The Harwood Museum of Art announced its upcoming exhibition Santo Lowride: Norteño Car Culture and the Santo Tradition.
Planned to correspond with lowrider cruise season, the exhibition opens May 29 and runs through Oct. 10. The entire ground floor of the museum will be devoted to the Santo Lowride experience. In this exhibition, santeros, santeras and famed lowrider artists cruise low ’n’ slow side-by-side to make apparent how these two art forms share subject matter and religious function, binding them across past and present peoples. Lowrider car hoods, trunks, wheel wells, upholstery, bikes and motorcycles, photographs and videography will be on exhibit alongside 19th and 20th-century santos and contemporary devotional art.
Cara Romero, Coyote Tales No. 1, 2017, 37” x 37”, Edition of 5, Limited Edition Archival Fine Art Photograph. Printed by the artist on Legacy Platine Papers. Courtesy of the artist.
Curator Nicole Dial-Kay said award-winning Santa Fe based scholar Carmella Padilla and photographer Jack Parsons were one of the inspirations for the exhibition. They are also the co-authors of “Low n slow: Lowriding in New Mexico."
“Carmella Padilla is a wonderful scholar,” Dial-Kay said. “In her book ‘Low n slow’ she talks about how lowriders are a continuation of the unique Northern New Mexican tradition of devotional arts, not only in the religious imagery that’s painted on them, but in this idea that they are a vessel between the terrestrial world and the heavenly world.”

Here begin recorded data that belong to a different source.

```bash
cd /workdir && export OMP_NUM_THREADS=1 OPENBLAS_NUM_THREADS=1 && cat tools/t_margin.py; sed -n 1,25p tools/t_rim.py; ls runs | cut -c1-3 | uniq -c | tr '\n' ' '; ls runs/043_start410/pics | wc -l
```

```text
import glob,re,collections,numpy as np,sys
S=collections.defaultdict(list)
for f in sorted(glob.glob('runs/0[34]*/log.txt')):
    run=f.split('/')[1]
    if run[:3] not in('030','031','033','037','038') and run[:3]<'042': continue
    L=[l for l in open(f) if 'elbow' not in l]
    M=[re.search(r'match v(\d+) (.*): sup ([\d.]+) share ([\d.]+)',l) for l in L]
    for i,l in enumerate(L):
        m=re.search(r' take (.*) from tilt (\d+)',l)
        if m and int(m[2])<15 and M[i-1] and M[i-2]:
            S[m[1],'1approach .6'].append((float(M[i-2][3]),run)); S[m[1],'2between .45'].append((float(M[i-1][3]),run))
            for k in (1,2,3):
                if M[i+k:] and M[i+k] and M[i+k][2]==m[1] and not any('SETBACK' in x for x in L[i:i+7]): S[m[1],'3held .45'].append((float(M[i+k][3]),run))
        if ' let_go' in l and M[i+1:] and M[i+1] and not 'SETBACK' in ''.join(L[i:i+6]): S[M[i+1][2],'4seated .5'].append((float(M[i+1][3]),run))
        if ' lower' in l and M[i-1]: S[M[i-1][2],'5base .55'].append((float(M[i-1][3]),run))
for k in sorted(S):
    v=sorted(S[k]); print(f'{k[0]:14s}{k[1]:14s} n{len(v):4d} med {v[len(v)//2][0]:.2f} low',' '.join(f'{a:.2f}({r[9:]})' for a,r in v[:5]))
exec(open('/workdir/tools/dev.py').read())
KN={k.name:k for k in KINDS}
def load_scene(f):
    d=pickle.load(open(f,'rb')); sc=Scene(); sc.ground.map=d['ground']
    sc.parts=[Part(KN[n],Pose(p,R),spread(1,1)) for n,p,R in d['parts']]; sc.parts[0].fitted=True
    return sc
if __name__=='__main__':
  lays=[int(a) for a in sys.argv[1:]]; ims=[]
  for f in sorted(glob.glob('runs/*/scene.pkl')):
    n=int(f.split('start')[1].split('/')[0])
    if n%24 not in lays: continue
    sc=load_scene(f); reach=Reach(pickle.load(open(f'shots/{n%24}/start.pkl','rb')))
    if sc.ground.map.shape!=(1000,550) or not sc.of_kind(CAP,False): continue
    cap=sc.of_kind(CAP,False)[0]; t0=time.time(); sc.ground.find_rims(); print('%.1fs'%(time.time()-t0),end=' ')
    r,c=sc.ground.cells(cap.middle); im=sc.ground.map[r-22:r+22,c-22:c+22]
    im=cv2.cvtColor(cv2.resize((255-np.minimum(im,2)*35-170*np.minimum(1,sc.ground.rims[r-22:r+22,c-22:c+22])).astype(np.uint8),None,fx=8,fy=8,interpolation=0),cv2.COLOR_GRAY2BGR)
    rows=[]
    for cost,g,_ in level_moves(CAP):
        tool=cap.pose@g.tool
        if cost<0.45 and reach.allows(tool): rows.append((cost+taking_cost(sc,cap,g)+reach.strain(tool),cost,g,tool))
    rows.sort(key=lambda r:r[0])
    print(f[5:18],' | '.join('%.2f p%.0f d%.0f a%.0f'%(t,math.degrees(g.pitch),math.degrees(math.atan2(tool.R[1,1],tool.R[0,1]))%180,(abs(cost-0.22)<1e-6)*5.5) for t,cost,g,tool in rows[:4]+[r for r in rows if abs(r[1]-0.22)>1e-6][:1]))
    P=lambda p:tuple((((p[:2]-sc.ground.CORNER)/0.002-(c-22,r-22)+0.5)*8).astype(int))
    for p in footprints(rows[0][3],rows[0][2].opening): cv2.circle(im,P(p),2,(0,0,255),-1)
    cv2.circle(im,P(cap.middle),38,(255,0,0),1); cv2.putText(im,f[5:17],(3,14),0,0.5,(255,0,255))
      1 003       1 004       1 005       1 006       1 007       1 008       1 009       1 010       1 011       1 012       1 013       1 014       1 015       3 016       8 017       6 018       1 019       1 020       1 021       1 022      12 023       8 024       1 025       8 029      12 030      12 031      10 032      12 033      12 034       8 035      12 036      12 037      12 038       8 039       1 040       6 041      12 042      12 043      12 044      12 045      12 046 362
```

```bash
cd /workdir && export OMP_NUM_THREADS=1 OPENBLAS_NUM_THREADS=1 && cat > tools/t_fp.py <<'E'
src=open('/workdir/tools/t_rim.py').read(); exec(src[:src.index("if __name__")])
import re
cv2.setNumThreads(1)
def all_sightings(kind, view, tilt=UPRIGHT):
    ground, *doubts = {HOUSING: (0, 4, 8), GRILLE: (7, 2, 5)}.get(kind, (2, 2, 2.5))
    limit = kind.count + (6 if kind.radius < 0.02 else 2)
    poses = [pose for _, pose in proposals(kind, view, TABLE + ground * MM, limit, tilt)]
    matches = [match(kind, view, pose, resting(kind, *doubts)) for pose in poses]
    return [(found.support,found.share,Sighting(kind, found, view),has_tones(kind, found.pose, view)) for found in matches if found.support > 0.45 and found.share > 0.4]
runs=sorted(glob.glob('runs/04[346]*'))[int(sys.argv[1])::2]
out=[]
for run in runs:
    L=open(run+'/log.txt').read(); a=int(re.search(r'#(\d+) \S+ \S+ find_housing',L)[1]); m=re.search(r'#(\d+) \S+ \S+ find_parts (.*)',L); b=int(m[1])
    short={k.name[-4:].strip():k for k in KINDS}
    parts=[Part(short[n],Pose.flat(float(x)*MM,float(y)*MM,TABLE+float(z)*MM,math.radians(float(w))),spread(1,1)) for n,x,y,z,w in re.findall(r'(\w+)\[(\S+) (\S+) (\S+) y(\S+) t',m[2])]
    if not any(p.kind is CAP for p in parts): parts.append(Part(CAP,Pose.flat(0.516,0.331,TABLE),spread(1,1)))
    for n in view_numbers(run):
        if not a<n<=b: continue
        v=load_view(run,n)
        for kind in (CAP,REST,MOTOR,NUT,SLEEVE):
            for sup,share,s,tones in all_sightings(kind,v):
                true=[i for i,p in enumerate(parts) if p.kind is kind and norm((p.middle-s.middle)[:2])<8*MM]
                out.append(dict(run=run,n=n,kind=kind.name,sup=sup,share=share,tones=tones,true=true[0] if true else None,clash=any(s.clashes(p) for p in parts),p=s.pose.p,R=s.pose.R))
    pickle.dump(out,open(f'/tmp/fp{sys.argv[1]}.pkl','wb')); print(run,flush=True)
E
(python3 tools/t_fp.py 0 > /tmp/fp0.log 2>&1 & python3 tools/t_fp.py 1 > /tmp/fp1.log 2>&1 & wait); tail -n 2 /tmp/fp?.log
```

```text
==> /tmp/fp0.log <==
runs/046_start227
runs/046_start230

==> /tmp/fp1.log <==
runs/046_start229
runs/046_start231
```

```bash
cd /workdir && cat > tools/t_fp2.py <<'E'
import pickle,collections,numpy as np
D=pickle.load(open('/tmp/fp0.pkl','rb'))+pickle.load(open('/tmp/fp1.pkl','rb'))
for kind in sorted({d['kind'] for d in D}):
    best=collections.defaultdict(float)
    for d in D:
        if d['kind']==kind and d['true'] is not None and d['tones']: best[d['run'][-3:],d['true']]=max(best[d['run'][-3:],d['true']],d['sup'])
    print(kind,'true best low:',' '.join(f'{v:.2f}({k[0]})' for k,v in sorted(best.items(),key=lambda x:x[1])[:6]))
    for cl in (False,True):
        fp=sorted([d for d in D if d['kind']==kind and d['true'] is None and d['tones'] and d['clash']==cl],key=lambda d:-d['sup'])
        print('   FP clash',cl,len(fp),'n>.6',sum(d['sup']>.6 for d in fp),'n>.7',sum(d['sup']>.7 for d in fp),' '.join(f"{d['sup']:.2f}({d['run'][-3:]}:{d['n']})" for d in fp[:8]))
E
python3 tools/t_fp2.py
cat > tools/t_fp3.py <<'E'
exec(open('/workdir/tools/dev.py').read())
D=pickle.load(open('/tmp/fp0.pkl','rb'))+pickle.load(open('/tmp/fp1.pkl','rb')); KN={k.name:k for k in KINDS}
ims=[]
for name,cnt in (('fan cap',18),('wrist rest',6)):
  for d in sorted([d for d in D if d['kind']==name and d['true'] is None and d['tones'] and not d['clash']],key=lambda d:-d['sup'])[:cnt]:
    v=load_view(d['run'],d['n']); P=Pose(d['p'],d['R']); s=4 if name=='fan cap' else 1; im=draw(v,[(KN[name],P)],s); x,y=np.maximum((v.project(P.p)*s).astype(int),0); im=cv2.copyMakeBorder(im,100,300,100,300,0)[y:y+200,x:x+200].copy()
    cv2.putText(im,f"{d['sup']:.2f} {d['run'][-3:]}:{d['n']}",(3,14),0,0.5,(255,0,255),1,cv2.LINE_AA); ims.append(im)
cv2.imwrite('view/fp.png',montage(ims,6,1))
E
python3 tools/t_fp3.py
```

Dial-Kay worked with three advisers for the Santo Lowride exhibition: Carmella Padilla, Rob Vanderslice and Toby Morfin, who provided an insider view of the lowriding community of Northern New Mexico. Vanderslice emphasizes that the lowrider community of New Mexico is unique and is known for how it integrates religion into its artistic expression. This distinguishes it from the lowriding culture of California and other places.
More than 30 artists are included in the Santo Lowride exhibition. They come from Albuquerque, Santa Fe, Española, Taos and surrounding communities. Collectively, they represent the diverse expression of Northern New Mexico’s devotional artists, as well as the many specialty artists involved in the lowrider aesthetic tradition such as car builders, automotive painters, graffiti artists, pinstripers and upholsterers.
The Santo Lowride artists include:
- José Rafael Aragón
- Patrociño Barela
- Nanibah Chacon
- Pedro Antonio Fresquís
- Mike Giant
- Victor Goler
- Nicholas Herrera
- Joseph Leyba a.k.a. Blast Factory
- Felix Lopez
- Randy Martinez
- Julio Martinez
- Arthur “Lowlow” Medina
- Joan Medina
- El Moises
- Antonio Molleno
- Toby Morfin
- José Benito Ortega
- Jack Parsons
- Corey Ringo
- Jerome Rocha
- Cara Romero
- Kate Russell
- Rose B. Simpson
- Bill Sisneros
- Mario Sisneros
- Luis Tapia
- Rob Vanderslice
- Benny Vigil
- Patrick Vigil
Nicholas Herrera, a beloved contemporary santos carver from El Rito whose work has been shown at the Smithsonian American Art Museum, has always worked with cars, wood and welding. Herrera rescued a 1939 Chevy Coupe from an arroyo and painted the vehicle with religious imagery from bumper to bumper, transforming the car into his “Lowrider Shrine.” He says the car is mestizo, made of mixed parts, like himself.
“When the Spanish came in, they had their fancy horses and silver. They had their horses decorated, and that’s like our lowriders now,” Herrera said.
Rose B. Simpson, a mixed-media artist from Santa Clara Pueblo, created “Maria,” a stunning refurbished 1985 Chevrolet El Camino. Named for famed Pueblo potter Maria Martinez, the lowrider is painted with designs inspired by traditional Tewa black on black pottery. Simpson is preparing a replica of Maria’s hood for the Harwood exhibition.
Chimayó artists Arthur “Lowlow” Medina and the late Randy Martinez are known as the originators of the uniquely New Mexican lowrider tradition of painting large religious murals on cars. Their artistic masterpieces feature saints as well as pre-Columbian imagery and New Mexico churches and altars. An iconic car painted by Martinez will be shown as part of Santo Lowride. Medina will exhibit two pieces: a custom-made lowrider bike named “El Arado” (the plow) and a painted trunk depicting a lowrider parked at the Santuario de Chimayó. Medina designs and paints cars with the assistance of his wife Joan and their daughters. Their work style is emblematic of the importance of family within lowriding culture. He said it was very important to celebrate the history and culture of Northern New Mexico.
“The way I look at it is we have to make sure we keep on watering that seed, so it does not fade away,” Medina said. “It gives us the opportunity to show the talent that everybody has. We are blessed.”